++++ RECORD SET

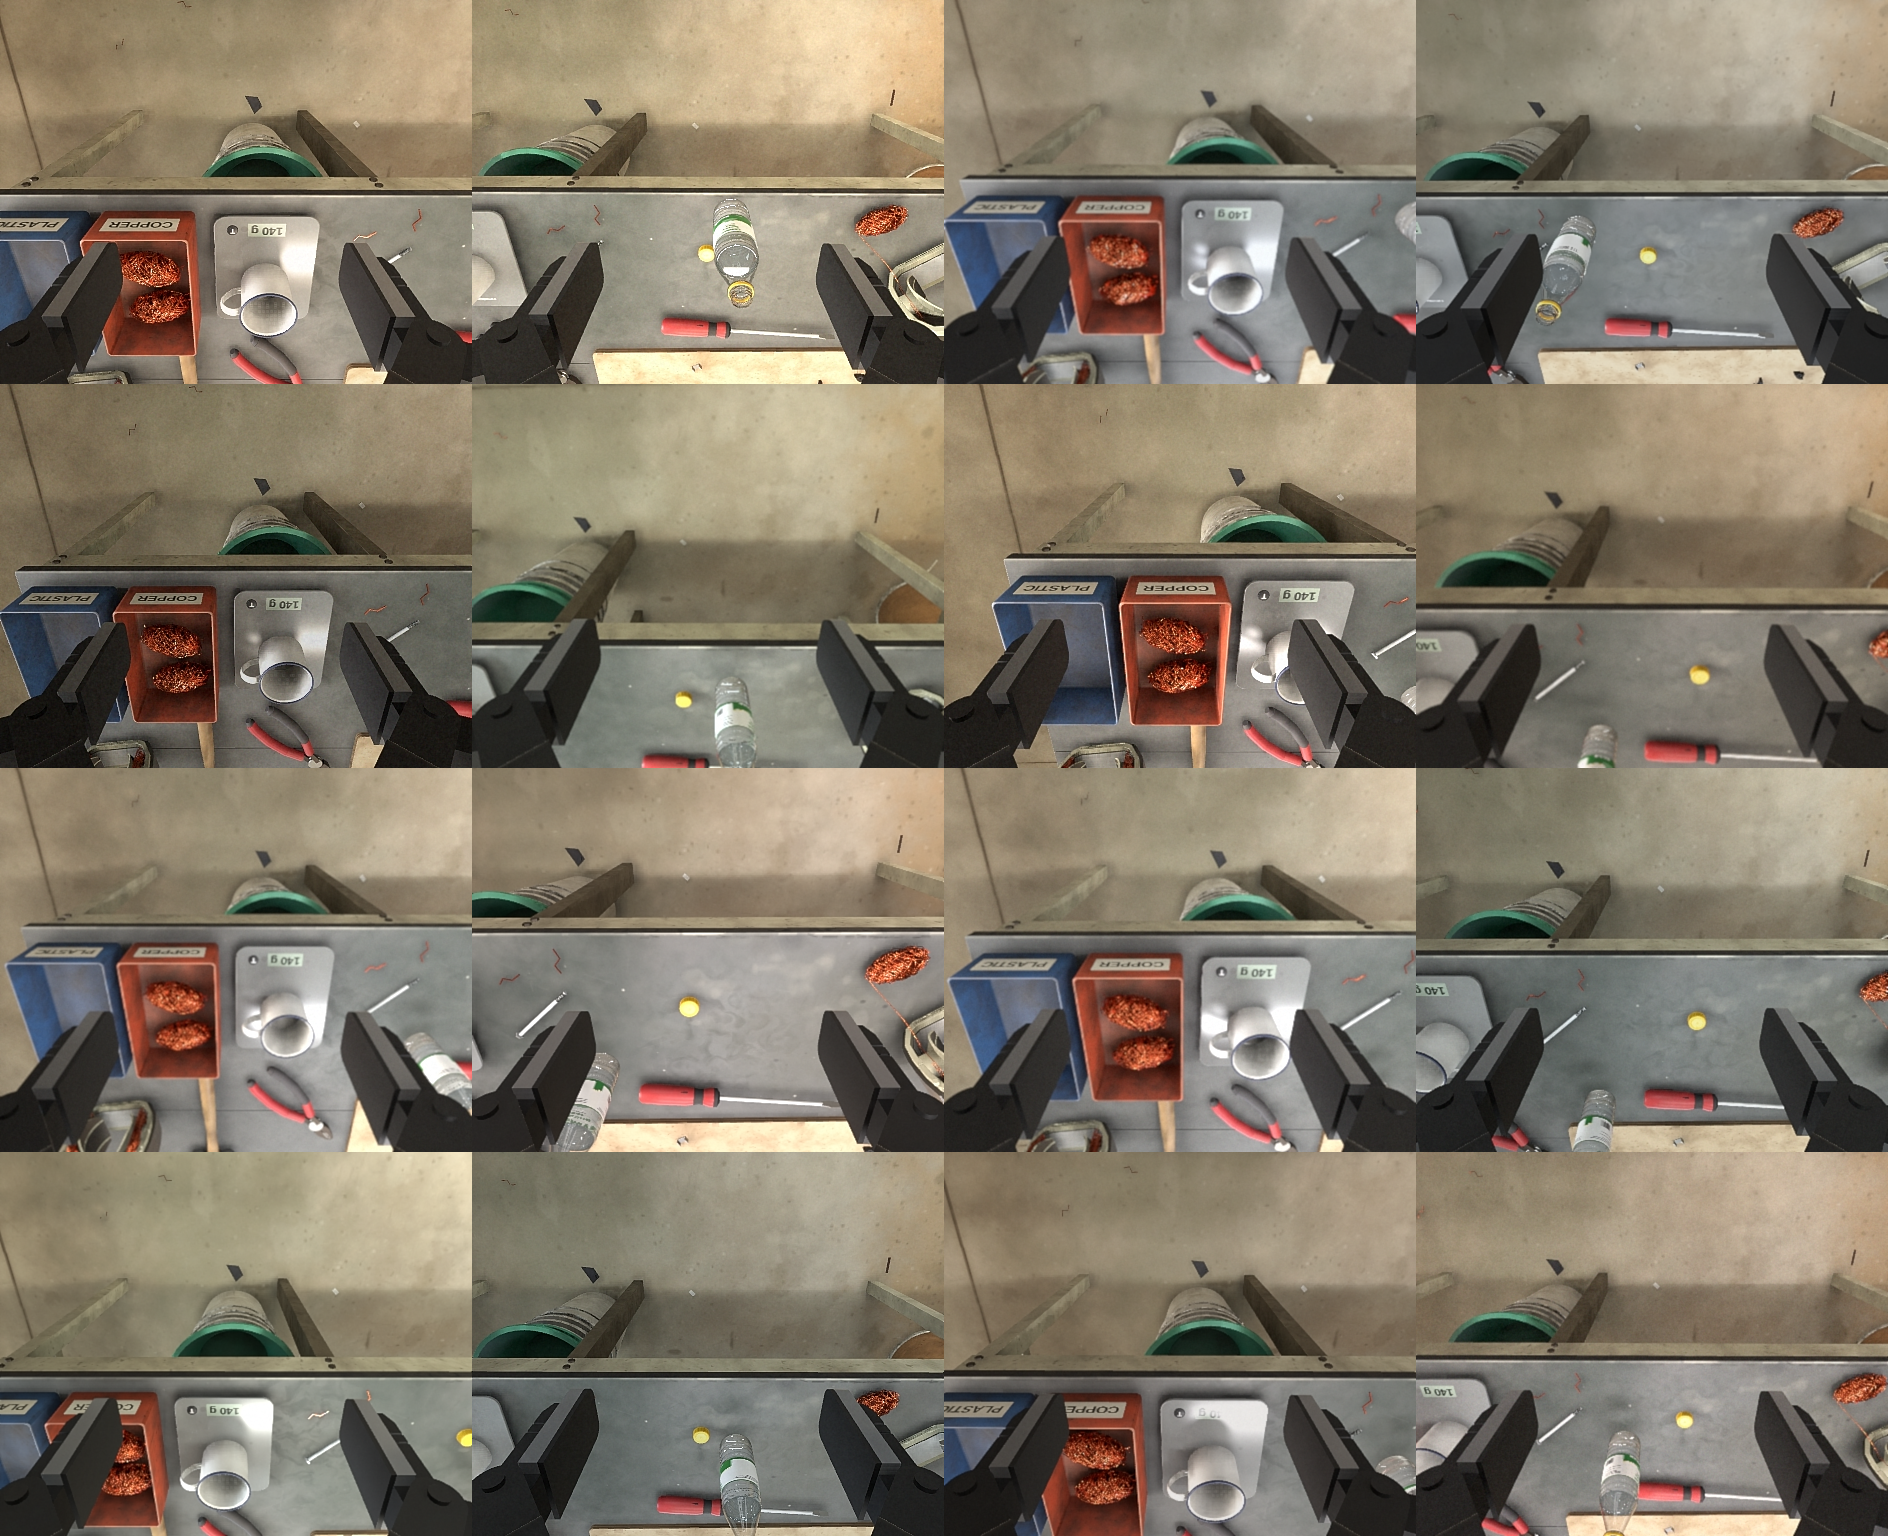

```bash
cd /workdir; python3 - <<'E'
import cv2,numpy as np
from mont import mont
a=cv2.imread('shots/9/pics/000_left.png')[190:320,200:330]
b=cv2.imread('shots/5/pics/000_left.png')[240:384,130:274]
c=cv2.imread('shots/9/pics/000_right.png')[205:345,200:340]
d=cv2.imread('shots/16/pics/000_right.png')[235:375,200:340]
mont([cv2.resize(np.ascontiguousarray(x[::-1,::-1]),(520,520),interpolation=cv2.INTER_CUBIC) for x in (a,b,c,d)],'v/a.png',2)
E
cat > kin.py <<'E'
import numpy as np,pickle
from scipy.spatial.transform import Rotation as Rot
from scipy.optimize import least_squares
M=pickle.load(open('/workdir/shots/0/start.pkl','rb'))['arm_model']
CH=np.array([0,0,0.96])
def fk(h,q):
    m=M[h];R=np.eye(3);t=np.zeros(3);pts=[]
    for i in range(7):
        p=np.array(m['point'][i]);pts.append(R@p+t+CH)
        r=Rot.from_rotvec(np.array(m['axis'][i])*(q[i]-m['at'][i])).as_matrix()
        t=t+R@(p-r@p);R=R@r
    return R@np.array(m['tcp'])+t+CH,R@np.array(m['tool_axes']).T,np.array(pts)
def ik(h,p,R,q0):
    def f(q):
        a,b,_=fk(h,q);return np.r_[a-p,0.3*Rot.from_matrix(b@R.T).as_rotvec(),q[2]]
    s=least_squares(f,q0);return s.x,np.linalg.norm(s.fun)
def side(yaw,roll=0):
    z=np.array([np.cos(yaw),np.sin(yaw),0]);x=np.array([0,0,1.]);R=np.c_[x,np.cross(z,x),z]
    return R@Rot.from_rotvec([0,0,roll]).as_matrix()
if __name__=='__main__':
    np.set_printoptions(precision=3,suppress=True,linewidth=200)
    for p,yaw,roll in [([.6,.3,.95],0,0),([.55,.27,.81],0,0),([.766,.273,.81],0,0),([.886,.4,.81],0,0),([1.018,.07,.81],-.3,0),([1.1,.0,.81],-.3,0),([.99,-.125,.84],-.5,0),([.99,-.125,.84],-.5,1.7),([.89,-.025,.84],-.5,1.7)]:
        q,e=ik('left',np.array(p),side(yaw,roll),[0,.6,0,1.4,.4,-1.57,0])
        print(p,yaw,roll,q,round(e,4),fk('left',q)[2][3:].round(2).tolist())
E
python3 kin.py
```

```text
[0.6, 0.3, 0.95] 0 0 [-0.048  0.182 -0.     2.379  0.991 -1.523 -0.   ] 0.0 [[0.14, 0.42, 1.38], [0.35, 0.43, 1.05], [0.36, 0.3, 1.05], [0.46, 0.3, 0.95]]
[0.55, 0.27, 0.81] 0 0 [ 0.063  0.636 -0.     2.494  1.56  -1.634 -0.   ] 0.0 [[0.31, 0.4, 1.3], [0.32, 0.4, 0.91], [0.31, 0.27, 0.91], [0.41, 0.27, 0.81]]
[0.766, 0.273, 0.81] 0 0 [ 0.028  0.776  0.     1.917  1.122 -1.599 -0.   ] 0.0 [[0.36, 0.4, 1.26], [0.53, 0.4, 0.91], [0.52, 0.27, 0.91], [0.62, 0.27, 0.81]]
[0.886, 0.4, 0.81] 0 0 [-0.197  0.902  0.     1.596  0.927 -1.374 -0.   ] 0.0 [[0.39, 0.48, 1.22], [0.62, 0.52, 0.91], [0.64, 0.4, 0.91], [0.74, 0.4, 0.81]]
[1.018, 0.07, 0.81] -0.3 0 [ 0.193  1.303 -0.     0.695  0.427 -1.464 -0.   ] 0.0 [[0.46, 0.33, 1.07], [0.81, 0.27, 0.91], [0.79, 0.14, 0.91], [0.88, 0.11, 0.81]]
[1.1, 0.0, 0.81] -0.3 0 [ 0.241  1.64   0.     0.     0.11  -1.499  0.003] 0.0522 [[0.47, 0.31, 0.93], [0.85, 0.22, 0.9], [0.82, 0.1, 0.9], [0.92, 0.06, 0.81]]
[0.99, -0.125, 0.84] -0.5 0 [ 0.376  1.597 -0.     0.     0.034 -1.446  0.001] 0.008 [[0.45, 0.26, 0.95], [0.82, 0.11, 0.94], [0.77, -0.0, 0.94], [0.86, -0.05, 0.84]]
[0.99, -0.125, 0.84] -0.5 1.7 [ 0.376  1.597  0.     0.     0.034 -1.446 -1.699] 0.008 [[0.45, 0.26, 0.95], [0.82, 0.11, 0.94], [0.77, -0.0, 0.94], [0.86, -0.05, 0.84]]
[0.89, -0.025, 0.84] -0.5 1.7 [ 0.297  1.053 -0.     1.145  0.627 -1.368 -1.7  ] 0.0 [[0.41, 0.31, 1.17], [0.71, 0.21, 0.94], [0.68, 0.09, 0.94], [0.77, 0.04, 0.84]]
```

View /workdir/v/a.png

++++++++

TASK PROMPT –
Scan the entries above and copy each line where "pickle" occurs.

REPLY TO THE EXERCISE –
import numpy as np,pickle
M=pickle.load(open('/workdir/shots/0/start.pkl','rb'))['arm_model']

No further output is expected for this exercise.